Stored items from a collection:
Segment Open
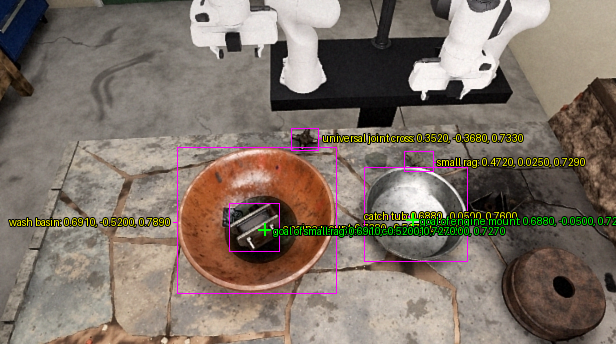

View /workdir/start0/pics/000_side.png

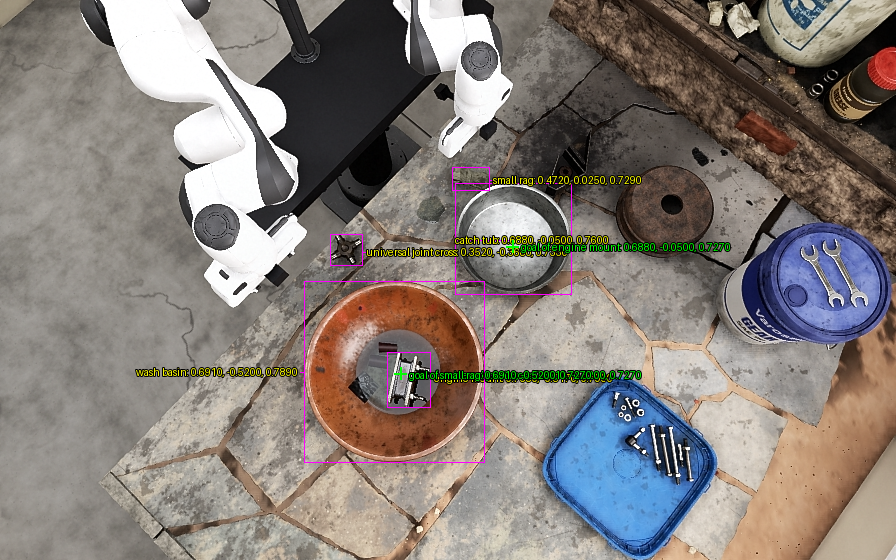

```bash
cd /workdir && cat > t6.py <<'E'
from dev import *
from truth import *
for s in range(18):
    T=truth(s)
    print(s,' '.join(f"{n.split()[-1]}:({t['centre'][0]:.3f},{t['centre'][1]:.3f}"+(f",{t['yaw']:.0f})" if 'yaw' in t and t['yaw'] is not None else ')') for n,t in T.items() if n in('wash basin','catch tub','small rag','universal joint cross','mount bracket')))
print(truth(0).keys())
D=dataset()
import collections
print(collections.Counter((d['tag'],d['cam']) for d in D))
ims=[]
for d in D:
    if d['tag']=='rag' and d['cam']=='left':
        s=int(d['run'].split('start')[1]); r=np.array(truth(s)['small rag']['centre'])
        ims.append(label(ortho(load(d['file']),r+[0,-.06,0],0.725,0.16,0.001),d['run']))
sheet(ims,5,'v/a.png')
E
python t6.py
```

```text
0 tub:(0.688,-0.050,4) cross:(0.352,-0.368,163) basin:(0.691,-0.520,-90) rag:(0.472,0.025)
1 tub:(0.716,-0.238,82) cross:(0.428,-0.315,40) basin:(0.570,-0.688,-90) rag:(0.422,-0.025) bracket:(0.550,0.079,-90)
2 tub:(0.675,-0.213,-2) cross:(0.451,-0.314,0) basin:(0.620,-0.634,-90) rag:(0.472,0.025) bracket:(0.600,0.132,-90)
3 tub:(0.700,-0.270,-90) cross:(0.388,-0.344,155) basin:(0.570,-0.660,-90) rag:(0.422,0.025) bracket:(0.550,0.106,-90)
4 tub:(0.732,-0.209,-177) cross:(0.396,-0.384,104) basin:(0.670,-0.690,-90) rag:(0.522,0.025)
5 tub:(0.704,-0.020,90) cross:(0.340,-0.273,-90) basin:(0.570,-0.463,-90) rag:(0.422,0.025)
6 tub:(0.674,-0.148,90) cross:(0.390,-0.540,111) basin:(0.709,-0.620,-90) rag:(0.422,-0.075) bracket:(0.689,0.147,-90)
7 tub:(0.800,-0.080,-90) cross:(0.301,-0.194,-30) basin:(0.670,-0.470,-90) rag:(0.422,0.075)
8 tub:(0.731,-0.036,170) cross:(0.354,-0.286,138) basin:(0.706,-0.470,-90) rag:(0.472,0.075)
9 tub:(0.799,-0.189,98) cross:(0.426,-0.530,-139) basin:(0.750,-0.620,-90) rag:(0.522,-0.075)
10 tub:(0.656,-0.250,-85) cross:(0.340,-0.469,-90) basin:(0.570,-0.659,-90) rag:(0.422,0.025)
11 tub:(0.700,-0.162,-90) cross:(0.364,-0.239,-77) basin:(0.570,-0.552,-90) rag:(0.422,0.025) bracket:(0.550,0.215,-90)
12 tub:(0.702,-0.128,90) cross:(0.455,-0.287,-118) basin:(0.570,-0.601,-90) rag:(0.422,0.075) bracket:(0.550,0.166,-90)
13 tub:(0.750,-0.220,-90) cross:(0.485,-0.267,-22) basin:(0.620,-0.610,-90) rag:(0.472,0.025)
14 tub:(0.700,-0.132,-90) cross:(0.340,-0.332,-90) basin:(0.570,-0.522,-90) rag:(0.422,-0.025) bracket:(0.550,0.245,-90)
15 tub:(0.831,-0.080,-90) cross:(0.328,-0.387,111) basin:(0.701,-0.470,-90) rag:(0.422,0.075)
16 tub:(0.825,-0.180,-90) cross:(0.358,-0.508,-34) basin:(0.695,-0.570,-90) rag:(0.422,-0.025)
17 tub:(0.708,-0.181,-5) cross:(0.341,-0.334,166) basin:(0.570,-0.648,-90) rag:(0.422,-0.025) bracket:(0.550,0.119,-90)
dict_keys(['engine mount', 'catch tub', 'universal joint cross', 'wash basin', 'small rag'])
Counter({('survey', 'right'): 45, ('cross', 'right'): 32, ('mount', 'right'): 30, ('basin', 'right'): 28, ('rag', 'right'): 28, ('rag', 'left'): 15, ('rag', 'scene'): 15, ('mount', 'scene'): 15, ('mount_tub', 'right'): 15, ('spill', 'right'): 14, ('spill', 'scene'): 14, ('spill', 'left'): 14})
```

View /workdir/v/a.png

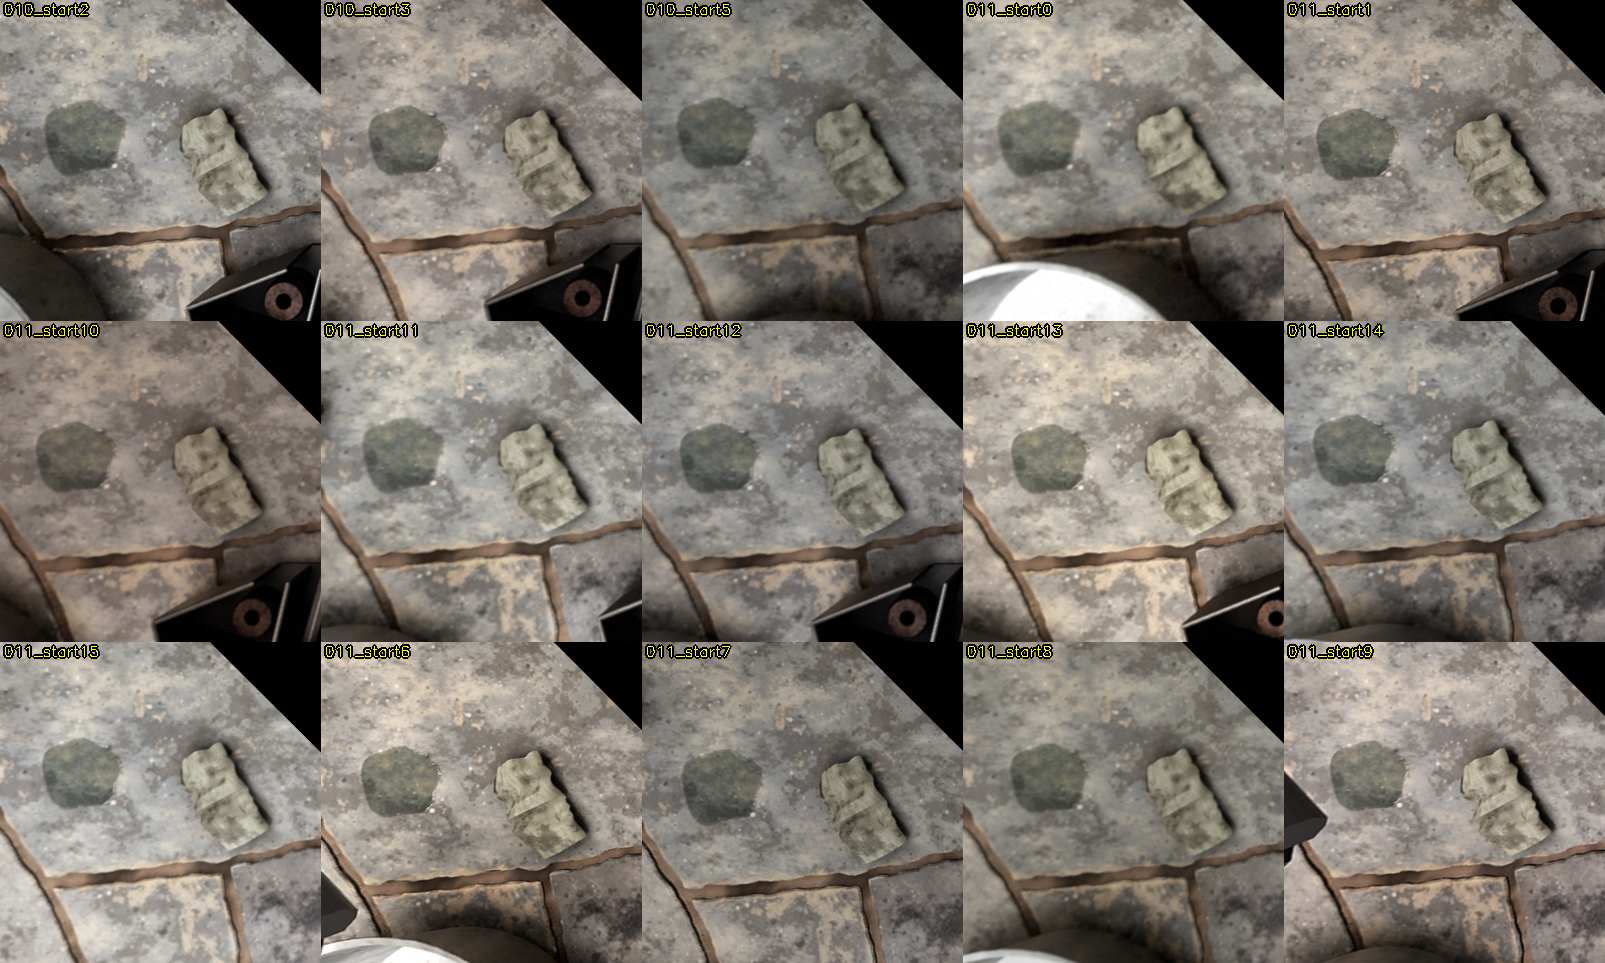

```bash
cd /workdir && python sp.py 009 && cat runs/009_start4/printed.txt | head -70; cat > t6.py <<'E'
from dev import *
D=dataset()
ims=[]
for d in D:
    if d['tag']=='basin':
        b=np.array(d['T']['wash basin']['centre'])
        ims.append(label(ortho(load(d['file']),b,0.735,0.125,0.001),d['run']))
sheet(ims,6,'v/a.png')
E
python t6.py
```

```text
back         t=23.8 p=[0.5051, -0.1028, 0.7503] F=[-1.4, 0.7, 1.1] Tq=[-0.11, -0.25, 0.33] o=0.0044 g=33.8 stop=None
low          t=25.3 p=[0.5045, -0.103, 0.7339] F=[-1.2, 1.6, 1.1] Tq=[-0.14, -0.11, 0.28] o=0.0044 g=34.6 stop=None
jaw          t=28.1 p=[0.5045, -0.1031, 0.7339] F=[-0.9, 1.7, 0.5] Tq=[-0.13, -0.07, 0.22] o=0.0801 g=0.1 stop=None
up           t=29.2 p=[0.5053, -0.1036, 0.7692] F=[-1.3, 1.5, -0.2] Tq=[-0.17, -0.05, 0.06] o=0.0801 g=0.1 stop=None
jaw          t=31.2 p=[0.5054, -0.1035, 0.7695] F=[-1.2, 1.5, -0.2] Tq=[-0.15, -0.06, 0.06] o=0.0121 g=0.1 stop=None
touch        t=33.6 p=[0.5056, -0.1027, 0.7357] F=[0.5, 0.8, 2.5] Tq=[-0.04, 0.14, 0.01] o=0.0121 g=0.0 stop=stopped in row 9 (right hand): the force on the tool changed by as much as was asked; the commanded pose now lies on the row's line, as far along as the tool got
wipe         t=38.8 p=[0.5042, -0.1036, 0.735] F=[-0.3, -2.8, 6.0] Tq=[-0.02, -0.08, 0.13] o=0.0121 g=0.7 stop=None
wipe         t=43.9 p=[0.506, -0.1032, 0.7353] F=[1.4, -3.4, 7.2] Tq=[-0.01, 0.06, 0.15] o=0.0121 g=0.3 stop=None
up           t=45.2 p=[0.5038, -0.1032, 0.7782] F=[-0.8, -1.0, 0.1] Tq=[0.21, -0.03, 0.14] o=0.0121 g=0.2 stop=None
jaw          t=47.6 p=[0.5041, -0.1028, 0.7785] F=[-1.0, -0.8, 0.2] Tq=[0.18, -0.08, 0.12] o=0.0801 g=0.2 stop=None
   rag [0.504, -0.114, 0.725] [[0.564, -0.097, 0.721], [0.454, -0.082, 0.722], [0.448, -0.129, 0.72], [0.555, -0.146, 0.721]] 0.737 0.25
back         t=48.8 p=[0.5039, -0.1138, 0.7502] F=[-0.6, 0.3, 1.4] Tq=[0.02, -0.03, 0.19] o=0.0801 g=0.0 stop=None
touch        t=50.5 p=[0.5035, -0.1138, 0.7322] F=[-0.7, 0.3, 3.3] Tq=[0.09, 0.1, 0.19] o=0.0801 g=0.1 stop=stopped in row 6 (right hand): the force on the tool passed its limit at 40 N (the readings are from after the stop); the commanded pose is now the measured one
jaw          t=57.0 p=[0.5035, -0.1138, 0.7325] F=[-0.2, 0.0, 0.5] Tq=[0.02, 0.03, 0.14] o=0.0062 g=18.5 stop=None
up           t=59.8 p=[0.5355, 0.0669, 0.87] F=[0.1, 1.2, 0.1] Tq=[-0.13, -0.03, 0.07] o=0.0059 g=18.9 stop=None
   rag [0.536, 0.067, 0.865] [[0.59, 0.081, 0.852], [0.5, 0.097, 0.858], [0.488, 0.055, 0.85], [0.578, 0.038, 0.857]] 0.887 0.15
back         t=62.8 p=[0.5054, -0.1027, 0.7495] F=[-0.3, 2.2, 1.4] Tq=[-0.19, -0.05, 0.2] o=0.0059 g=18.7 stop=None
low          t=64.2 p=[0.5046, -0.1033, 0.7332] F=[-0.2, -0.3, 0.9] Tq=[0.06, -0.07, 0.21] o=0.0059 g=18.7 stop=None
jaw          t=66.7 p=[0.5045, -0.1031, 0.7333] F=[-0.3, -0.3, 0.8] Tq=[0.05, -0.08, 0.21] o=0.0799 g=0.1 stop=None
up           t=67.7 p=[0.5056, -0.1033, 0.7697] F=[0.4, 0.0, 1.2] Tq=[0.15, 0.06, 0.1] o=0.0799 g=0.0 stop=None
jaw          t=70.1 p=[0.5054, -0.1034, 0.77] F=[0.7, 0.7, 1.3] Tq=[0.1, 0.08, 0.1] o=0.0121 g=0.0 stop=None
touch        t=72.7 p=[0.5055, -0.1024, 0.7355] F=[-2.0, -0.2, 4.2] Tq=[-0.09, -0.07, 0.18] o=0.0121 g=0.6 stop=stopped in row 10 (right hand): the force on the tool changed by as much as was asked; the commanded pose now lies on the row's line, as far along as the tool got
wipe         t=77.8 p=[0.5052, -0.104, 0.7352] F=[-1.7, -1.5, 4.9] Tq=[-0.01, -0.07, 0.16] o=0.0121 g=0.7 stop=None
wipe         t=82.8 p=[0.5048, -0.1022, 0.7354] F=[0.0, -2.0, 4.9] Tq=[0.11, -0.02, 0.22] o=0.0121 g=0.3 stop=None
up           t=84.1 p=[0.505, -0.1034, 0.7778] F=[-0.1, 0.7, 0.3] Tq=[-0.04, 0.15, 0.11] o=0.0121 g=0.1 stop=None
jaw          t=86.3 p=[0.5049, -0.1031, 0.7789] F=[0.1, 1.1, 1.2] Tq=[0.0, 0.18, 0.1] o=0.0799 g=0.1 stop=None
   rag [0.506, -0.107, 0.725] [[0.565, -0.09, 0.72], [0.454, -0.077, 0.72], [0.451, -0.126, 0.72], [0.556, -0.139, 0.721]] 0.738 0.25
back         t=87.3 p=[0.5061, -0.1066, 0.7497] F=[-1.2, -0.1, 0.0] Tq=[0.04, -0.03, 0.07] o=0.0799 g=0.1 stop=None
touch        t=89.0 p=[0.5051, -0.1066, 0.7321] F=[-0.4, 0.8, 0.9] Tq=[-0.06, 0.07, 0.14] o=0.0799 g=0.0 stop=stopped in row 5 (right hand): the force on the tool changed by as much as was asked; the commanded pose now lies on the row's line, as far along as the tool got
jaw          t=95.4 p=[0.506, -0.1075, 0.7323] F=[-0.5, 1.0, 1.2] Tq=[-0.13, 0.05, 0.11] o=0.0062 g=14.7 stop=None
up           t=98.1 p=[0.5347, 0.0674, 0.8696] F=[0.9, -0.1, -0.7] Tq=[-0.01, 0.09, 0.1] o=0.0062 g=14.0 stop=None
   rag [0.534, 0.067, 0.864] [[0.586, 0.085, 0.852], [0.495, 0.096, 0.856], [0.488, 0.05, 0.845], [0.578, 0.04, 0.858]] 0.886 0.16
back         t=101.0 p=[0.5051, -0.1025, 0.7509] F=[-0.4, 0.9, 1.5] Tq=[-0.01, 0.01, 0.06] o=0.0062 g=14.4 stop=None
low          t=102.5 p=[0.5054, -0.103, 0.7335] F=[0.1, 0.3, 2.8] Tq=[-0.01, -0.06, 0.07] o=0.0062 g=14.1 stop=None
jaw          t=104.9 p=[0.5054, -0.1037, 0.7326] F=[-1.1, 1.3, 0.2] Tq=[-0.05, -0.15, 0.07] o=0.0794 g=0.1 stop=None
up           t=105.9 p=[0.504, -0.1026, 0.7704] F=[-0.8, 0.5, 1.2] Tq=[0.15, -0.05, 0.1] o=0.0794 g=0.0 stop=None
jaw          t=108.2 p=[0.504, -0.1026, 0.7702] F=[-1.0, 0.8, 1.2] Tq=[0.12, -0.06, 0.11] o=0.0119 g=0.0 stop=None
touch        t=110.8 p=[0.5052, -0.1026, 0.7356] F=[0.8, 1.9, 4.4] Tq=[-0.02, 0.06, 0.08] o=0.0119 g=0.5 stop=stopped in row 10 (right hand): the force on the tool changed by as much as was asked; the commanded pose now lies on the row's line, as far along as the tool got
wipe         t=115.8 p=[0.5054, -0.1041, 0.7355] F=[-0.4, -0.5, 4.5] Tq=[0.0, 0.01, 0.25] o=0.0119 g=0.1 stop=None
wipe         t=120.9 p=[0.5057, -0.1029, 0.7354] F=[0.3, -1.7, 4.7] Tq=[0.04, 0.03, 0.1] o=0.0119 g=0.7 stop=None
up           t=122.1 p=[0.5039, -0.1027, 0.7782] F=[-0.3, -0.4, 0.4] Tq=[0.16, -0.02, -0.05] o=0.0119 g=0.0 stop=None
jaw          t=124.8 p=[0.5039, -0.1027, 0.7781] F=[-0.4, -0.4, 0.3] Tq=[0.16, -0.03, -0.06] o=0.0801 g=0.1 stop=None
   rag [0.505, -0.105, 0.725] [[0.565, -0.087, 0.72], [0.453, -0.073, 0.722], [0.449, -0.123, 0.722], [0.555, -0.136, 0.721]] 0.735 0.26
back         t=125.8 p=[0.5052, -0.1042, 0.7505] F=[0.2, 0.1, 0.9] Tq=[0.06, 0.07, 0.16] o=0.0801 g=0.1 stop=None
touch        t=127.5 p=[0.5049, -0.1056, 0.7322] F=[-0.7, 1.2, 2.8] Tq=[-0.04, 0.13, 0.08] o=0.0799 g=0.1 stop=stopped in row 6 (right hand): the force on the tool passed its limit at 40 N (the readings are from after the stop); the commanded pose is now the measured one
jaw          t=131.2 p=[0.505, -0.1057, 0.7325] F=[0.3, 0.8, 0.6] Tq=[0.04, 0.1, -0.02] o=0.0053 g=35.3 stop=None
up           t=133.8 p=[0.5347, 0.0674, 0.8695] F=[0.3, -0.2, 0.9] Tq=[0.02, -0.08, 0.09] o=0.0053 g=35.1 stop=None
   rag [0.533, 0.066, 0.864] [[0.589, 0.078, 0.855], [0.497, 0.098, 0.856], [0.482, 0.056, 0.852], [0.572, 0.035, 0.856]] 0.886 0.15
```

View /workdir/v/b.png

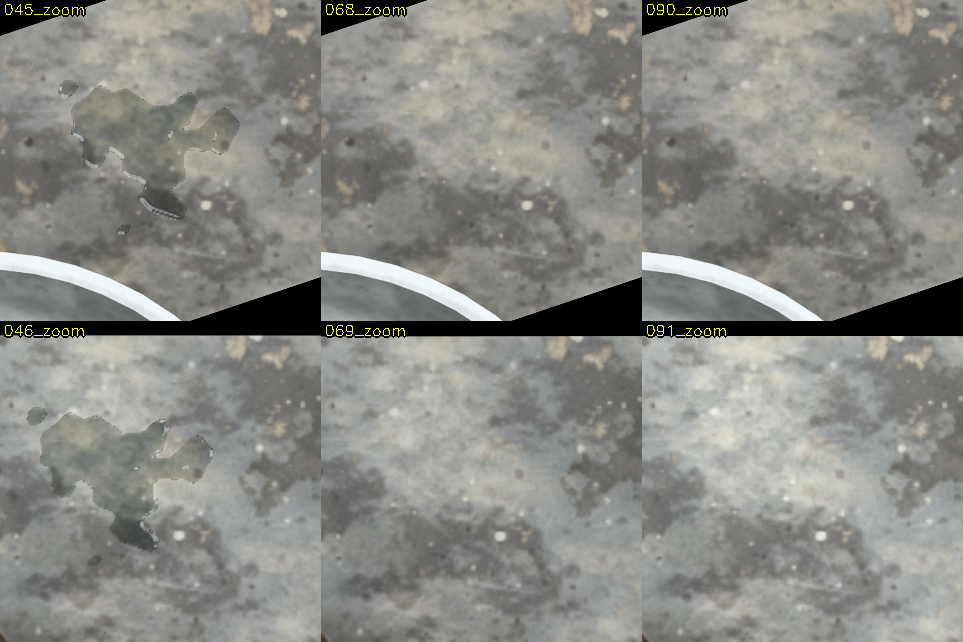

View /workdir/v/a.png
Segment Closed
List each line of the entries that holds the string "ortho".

        ims.append(label(ortho(load(d['file']),r+[0,-.06,0],0.725,0.16,0.001),d['run']))
        ims.append(label(ortho(load(d['file']),b,0.735,0.125,0.001),d['run']))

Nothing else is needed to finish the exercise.